The US dollar rose to as high as 147.785 yen on Friday, a level not seen since 1990, and was last up 0.34 per cent to 147.705.
The dollar index was last up 0.35 per cent, having fallen 0.6 per cent on Thursday as investors seemingly brushed off data that showed US consumer prices increased more than expected in September.
The greenback has been on a tear this year as the Federal Reserve has ramped up interest rates in an effort to tame inflation, pulling money back towards the United States. Fears about the global economy have also boosted the safe haven asset.
Yet, the stronger-than-expected inflation data on Thursday counter-intuitively triggered a rally in global stock markets and a fall in the dollar. Analysts suggested short-sellers reversing their positions seemed to have driven the bounce in equities, weighing on the dollar.
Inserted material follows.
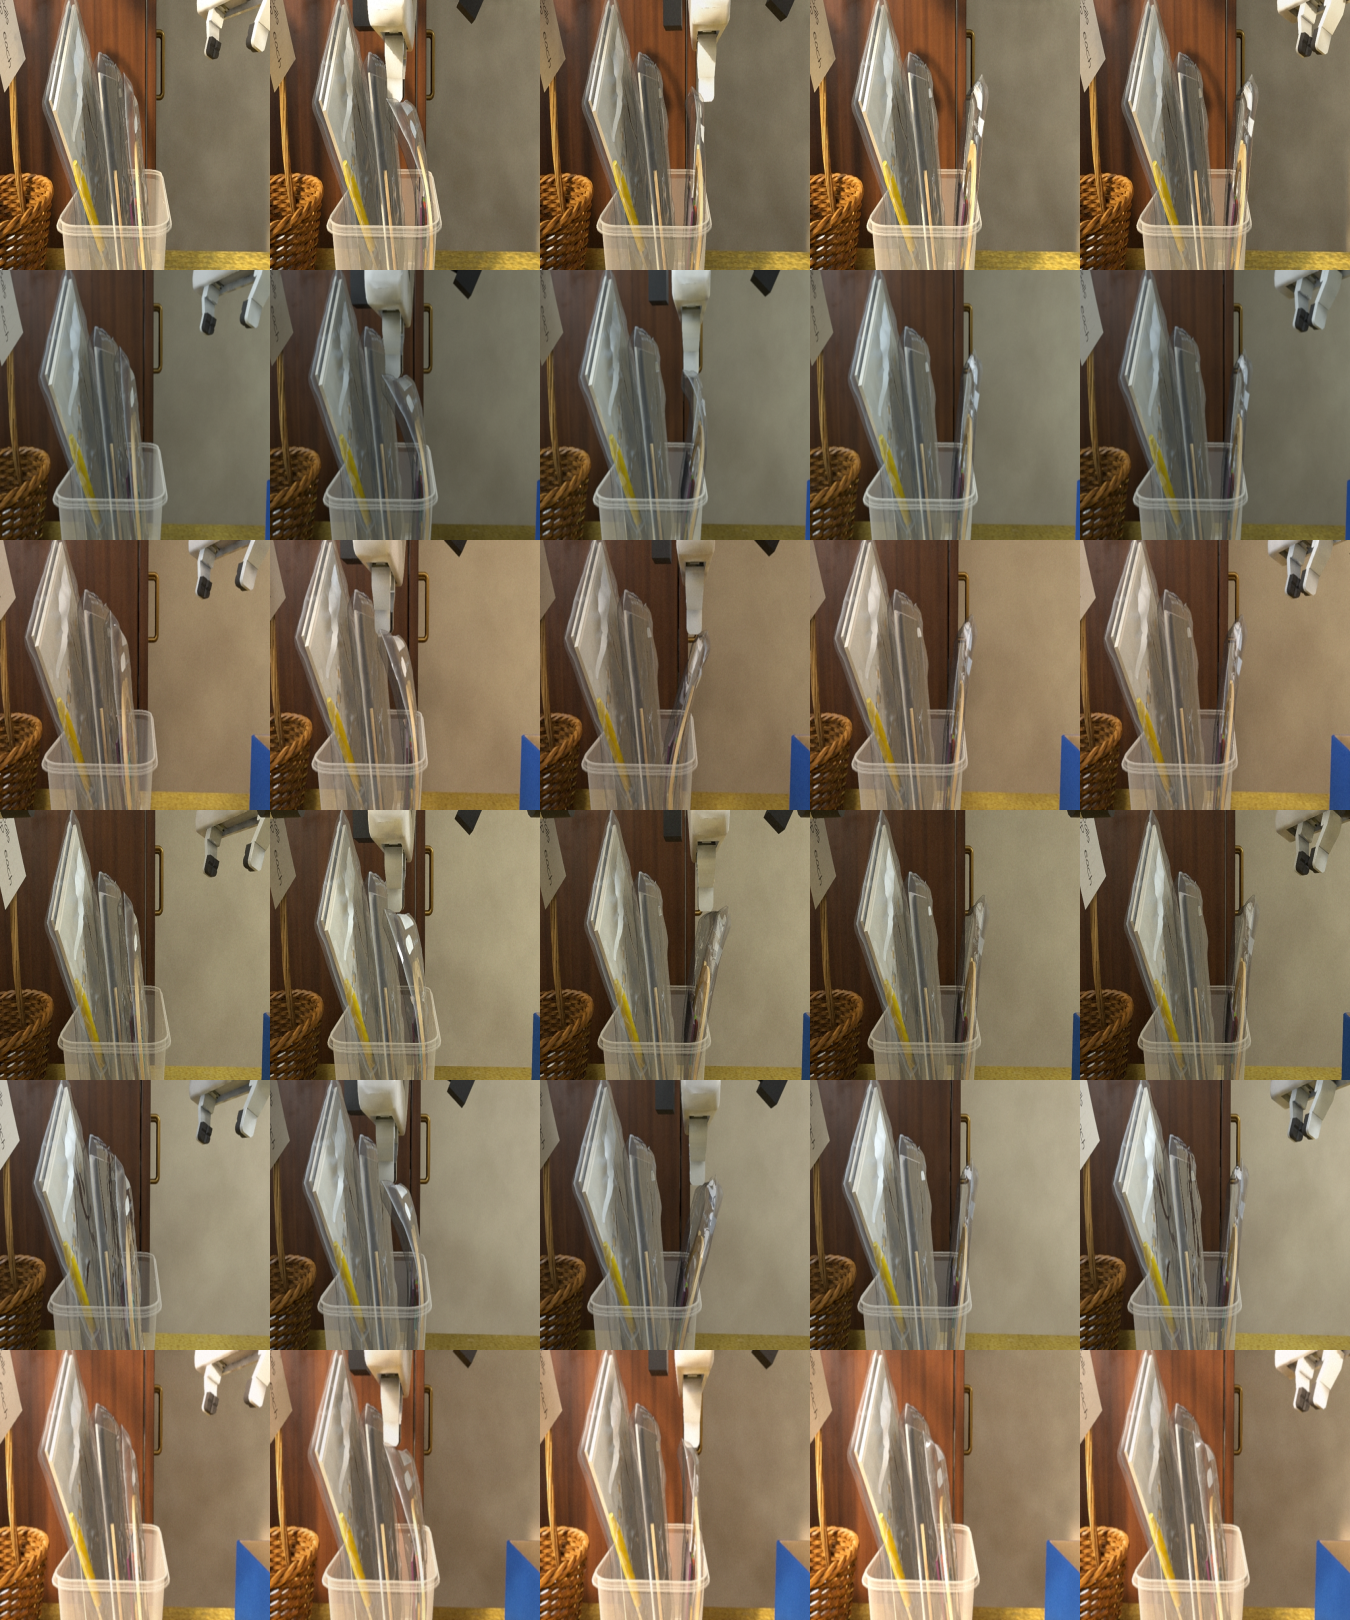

"Some of the details perhaps weren't as worrying as the particular core (inflation) print suggested, so when the market started to sell off, people began to cover very quickly," said Mr James Malcolm, head of foreign exchange strategy at UBS.
But Japan's battered yen remained under pressure despite the brighter global mood.
In September, Japan intervened to buy yen for the first time since 1998. Investors remained on watch for further intervention after Finance Minister Shunichi Suzuki on Thursday reiterated the government's readiness to take action against excessive currency volatility.
Mr Masayuki Kichikawa, chief macro strategist at Sumitomo Mitsui Asset Management, said he thought the yen could still hit 150 per dollar in the near future.
"I don't think the Ministry of Finance is targeting any specific level or line in the sand," he said. "What they are saying is they are trying to prevent excessive volatility."
The British pound slipped on Friday, after rallying 2.1 per cent on Thursday on reports that the government could cancel many of its plans for unfunded tax cuts in a major U-turn. The currency was last down 0.77 per cent to US$1.1244.
British Prime Minister Liz Truss sacked Finance Minister Kwasi Kwarteng on Friday, after his “mini” budget in September triggered chaos in markets and forced the Bank of England into an emergency intervention to support the bond market.
Mr Malcolm said the biggest impact from any U-turn would likely be felt in government bond markets, and backed the pound to recover in 2023 after slumping to a record low in September.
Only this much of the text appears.